Each neuron has 64 synapses, implemented as filters that convert pre-synaptic spikes into post-synaptic currents using 4-bit weights. There are 2 bits for choosing EPSC/IPSC generation types and 2 bits for delays. The synapses can be flexibly assigned to each neuron’s four dendritic branches. Short-term plasticity through depressive mechanisms is also incorporated. The dendrites include specialized dynamics like NMDA receptor voltage gating, AMPA grid diffusion, and inhibitory conductances.

Event-based Processing

The DYNAP-SE2 uses an asynchronous digital fabric for spike event communication, ensuring low-latency operation essential for real-time sensory processing. A 2D grid routing architecture connects multiple chips, with each neuron able to target up to four chips in a ±7 displacement range.
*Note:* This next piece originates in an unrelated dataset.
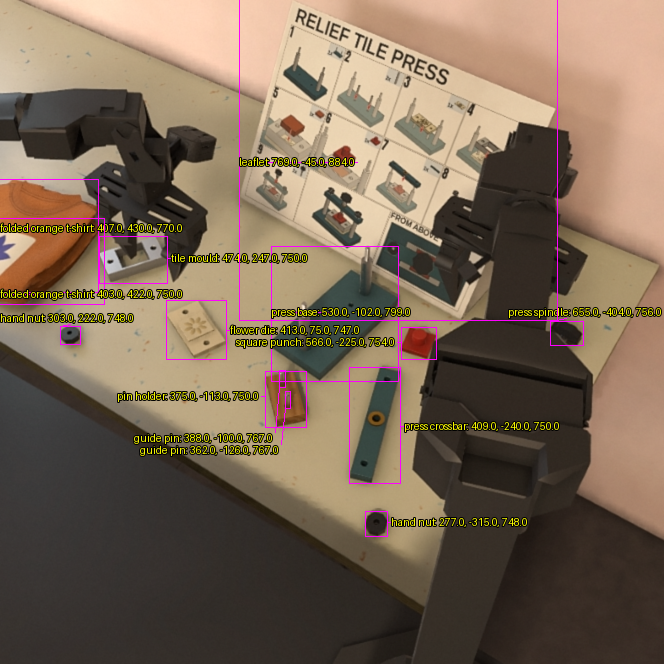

This asynchronous scheme enables complex recurrent network topologies beyond simple feedforward structures.

On-Chip Interfaces

The chip includes a range of interfaces for input/output events:

  • A multi-purpose 40-bit split-parallel input bus for external configuration and stimulus.
  • Four asynchronous grid buses connecting neighboring chips in a 2D array.
  • Dedicated DVS and event sensor interface for interfacing with neuromorphic vision/auditory sensors.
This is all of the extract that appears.